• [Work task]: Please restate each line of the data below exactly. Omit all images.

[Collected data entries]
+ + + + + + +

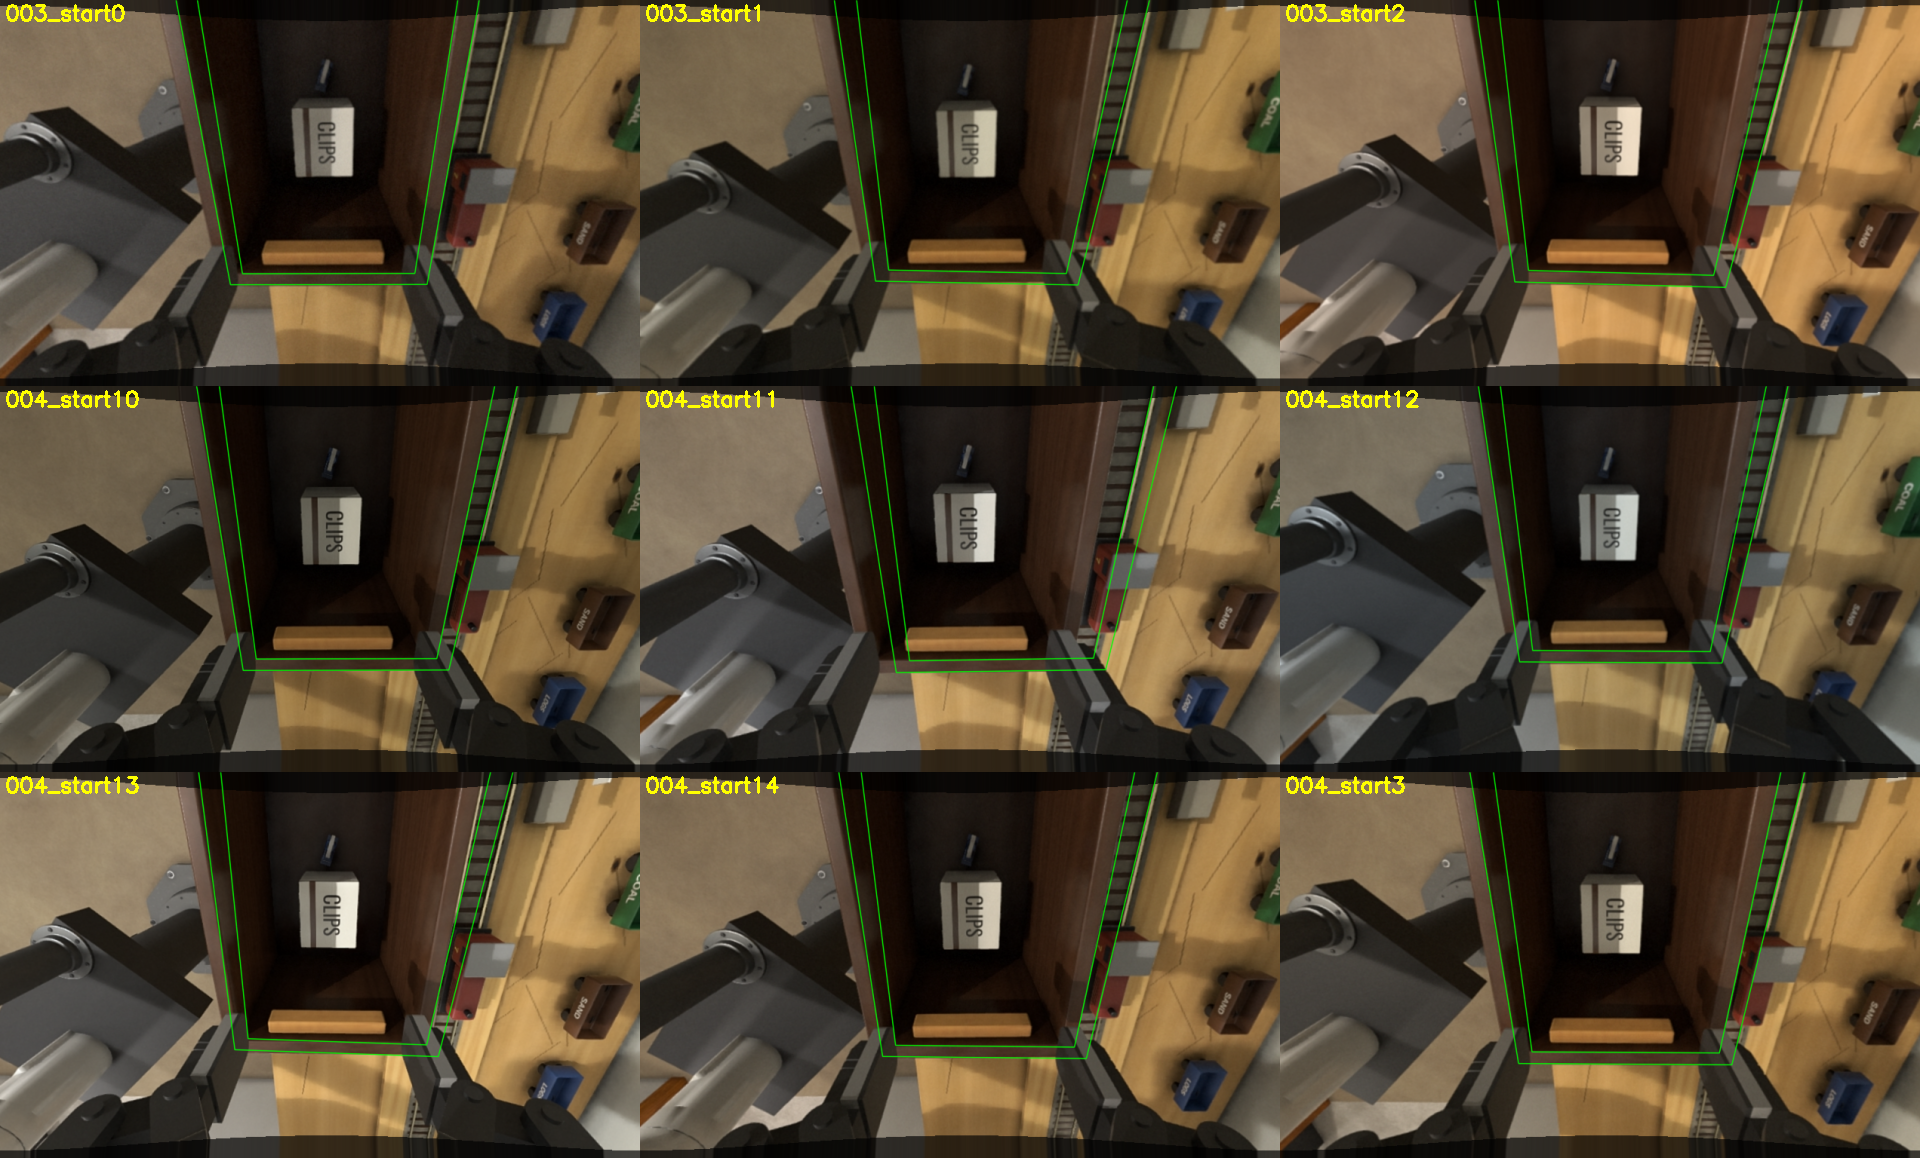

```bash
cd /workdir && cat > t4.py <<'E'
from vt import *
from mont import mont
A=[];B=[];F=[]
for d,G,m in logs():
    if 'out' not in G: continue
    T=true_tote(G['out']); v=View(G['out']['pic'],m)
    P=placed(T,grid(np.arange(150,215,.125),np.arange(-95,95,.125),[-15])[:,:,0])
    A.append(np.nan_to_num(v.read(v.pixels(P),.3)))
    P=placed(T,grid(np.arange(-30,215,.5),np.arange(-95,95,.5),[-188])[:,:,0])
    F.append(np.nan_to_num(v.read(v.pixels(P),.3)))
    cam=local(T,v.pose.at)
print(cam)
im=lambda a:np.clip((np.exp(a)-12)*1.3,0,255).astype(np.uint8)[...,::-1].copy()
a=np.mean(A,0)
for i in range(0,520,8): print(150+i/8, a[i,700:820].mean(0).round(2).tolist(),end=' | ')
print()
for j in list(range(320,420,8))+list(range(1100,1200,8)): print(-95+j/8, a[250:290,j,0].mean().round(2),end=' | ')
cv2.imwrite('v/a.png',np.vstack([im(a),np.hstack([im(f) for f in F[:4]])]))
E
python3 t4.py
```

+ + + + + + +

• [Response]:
```bash
cd /workdir && cat > t4.py <<'E'
from vt import *
from mont import mont
A=[];B=[];F=[]
for d,G,m in logs():
    if 'out' not in G: continue
    T=true_tote(G['out']); v=View(G['out']['pic'],m)
    P=placed(T,grid(np.arange(150,215,.125),np.arange(-95,95,.125),[-15])[:,:,0])
    A.append(np.nan_to_num(v.read(v.pixels(P),.3)))
    P=placed(T,grid(np.arange(-30,215,.5),np.arange(-95,95,.5),[-188])[:,:,0])
    F.append(np.nan_to_num(v.read(v.pixels(P),.3)))
    cam=local(T,v.pose.at)
print(cam)
im=lambda a:np.clip((np.exp(a)-12)*1.3,0,255).astype(np.uint8)[...,::-1].copy()
a=np.mean(A,0)
for i in range(0,520,8): print(150+i/8, a[i,700:820].mean(0).round(2).tolist(),end=' | ')
print()
for j in list(range(320,420,8))+list(range(1100,1200,8)): print(-95+j/8, a[250:290,j,0].mean().round(2),end=' | ')
cv2.imwrite('v/a.png',np.vstack([im(a),np.hstack([im(f) for f in F[:4]])]))
E
python3 t4.py
```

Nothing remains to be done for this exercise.